Ag-NPs size and surface modification significantly affects BALF total protein and cytokines and the expression of inflammatory genes. Total protein (A) and IL-5 (B) were analyzed in BALF (n = 5–6/group) and the expression of Arg1 (C) and Muc5ac (D) was analyzed in lung homogenates (n = 3–4/group); lungs were retrieved on day 53, 24 h after NPs or particle-free supernatant (SUP) instillation and OVA challenge. The groups are depicted underneath. White plots represent SUP controls and filled/colored plots represent NP-treated groups. * p < 0.05, *** p < 0.001 vs. NS SUP; ^# p < 0.05, ^## p < 0.01, ^### p < 0.001 vs. 50 μg Ag50-PVP.

Figure 6

Lung microbiome beta: diversity analysis. Principal Component Analysis (PCA) plot generated from partial 16S ribosomal ribonucleic acid (rRNA) gene sequences clustered in operational taxonomic units (OTUs) with a 97% similarity level obtained from lung samples of two mice batches treated with either Ag50-PVP (batch 1) or Ag50-citrate (batch 2) NPs in different doses (1 µg, 50 µg) and the respective controls (SUP).

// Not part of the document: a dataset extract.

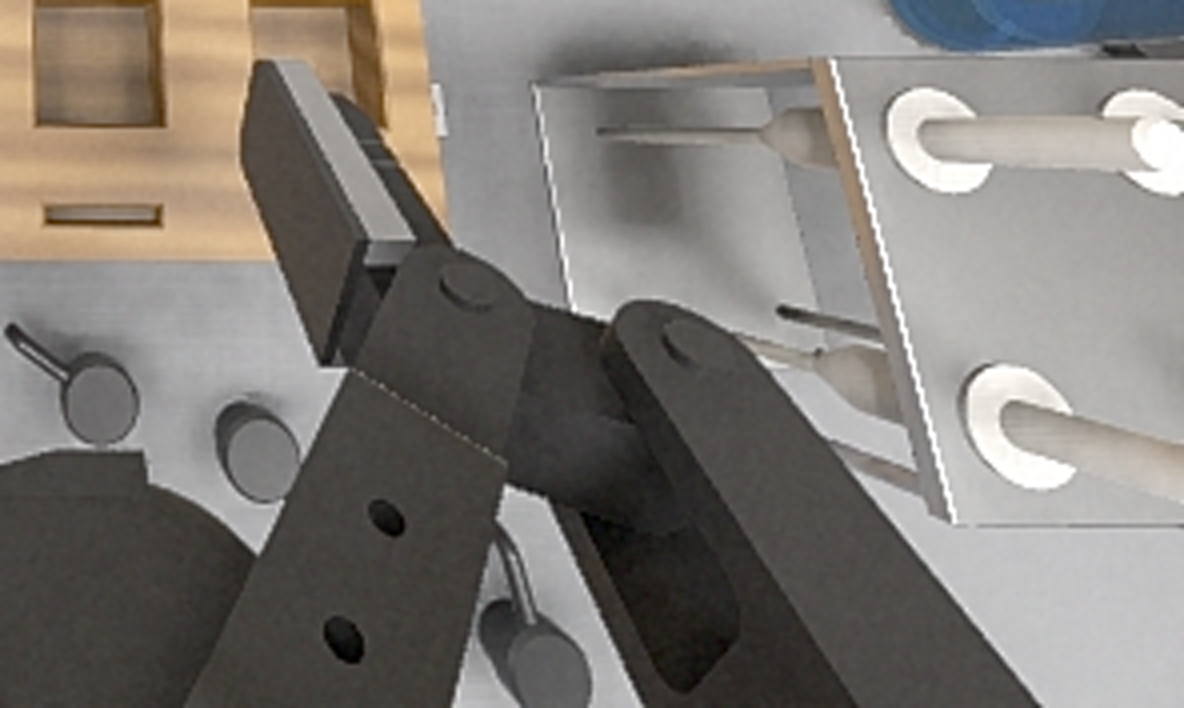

The 10 most abundant OTUs are shown. Significant differences between the factors: coating/batch (Ag50-PVP/batch-1 vs. Ag50-citrate/batch-2) and dose (SUP, 1 µg, 50 µg), are indicated by p values < 0.05 (bold letters).

Figure 7

Experimental protocol. Sensitized (S) mice were intraperitoneally injected with 1 µg OVA in phosphate-buffered saline (PBS)/alum (black arrows). Non-sensitized (NS) mice were injected with PBS/alum. On day 52, mice were intratracheally instilled with Ag-NPs or with SUP (white arrow) and subsequently challenged with OVA aerosol (arrowhead). Mice were sacrificed on day 53 or on day 57 (stars).